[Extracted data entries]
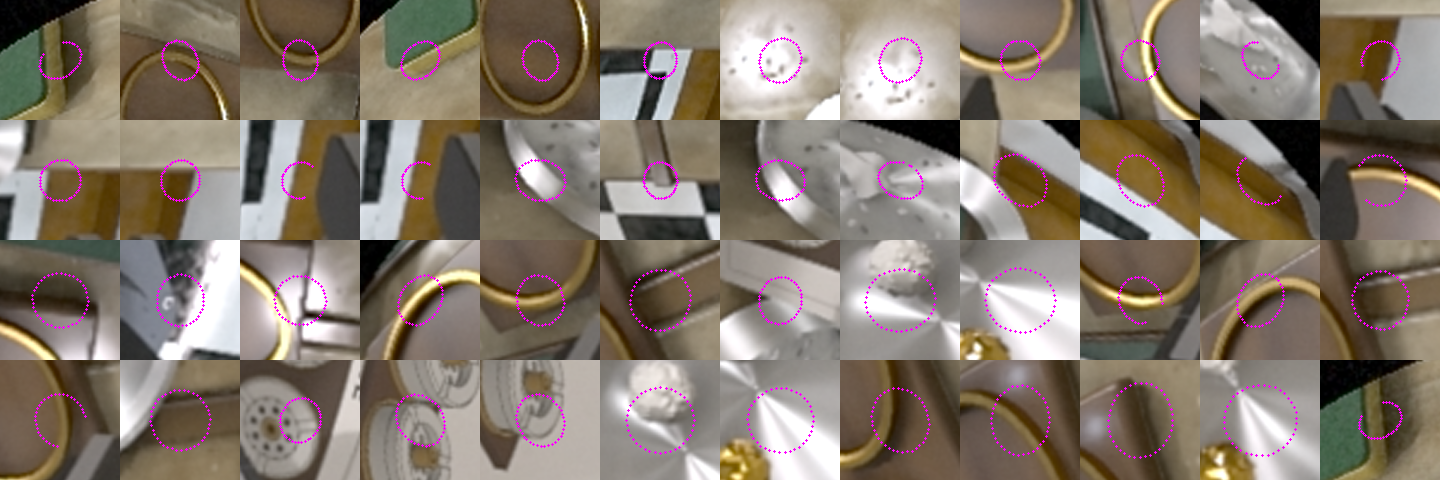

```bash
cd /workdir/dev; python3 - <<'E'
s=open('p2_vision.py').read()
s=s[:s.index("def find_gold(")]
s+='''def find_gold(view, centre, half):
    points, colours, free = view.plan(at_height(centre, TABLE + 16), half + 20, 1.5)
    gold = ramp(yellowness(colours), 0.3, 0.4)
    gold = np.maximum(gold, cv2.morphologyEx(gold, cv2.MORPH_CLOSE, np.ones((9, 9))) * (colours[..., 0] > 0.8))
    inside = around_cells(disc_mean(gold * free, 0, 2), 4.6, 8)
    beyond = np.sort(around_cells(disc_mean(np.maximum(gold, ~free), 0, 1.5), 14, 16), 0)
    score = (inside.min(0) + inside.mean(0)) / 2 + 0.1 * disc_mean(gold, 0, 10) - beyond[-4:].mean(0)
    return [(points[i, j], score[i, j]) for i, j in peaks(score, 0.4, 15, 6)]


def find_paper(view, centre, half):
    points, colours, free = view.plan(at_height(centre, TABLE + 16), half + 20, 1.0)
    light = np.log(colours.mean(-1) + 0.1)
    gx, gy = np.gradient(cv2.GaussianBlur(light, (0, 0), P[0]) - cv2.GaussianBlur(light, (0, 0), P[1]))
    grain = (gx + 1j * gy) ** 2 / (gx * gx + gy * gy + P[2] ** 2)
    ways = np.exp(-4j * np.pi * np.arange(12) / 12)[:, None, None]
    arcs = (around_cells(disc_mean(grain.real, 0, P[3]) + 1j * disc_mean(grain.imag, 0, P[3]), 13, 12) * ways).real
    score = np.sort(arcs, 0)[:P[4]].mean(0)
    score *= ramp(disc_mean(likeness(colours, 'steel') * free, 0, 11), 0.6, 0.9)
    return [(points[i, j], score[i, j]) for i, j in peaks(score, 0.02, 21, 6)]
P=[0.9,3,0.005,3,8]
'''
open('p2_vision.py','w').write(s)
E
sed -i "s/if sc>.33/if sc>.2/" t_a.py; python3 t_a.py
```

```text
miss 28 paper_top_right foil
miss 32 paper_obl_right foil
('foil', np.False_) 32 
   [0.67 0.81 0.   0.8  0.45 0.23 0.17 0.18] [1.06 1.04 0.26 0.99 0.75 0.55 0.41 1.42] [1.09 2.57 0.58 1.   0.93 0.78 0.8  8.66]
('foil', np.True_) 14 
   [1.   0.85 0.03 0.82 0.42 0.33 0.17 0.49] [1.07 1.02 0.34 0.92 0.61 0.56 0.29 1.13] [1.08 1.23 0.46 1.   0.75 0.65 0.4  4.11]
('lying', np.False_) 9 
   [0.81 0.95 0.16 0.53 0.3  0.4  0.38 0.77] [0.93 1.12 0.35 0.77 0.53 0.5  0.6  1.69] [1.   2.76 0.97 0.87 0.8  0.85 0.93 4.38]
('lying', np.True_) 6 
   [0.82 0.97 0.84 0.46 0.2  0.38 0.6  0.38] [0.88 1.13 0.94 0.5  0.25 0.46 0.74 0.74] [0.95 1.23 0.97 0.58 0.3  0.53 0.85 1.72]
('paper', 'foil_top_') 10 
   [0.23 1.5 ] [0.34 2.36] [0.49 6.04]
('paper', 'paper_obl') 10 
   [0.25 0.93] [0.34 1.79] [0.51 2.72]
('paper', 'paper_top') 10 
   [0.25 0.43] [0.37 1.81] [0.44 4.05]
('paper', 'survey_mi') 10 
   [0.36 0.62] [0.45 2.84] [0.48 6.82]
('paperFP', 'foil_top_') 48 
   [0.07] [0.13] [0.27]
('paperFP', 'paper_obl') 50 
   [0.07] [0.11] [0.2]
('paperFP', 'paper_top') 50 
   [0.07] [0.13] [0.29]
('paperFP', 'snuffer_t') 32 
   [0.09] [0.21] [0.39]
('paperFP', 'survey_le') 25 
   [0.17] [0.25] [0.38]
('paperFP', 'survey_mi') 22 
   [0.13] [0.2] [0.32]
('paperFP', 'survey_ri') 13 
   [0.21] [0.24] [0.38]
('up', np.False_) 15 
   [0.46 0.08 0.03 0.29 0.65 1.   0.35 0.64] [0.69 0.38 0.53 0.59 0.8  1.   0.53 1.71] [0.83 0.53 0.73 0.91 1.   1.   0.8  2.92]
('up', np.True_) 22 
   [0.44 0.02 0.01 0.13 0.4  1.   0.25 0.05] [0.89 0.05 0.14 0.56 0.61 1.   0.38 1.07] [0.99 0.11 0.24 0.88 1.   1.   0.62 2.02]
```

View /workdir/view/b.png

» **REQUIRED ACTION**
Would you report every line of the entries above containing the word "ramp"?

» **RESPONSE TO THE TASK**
    gold = ramp(yellowness(colours), 0.3, 0.4)
    score *= ramp(disc_mean(likeness(colours, 'steel') * free, 0, 11), 0.6, 0.9)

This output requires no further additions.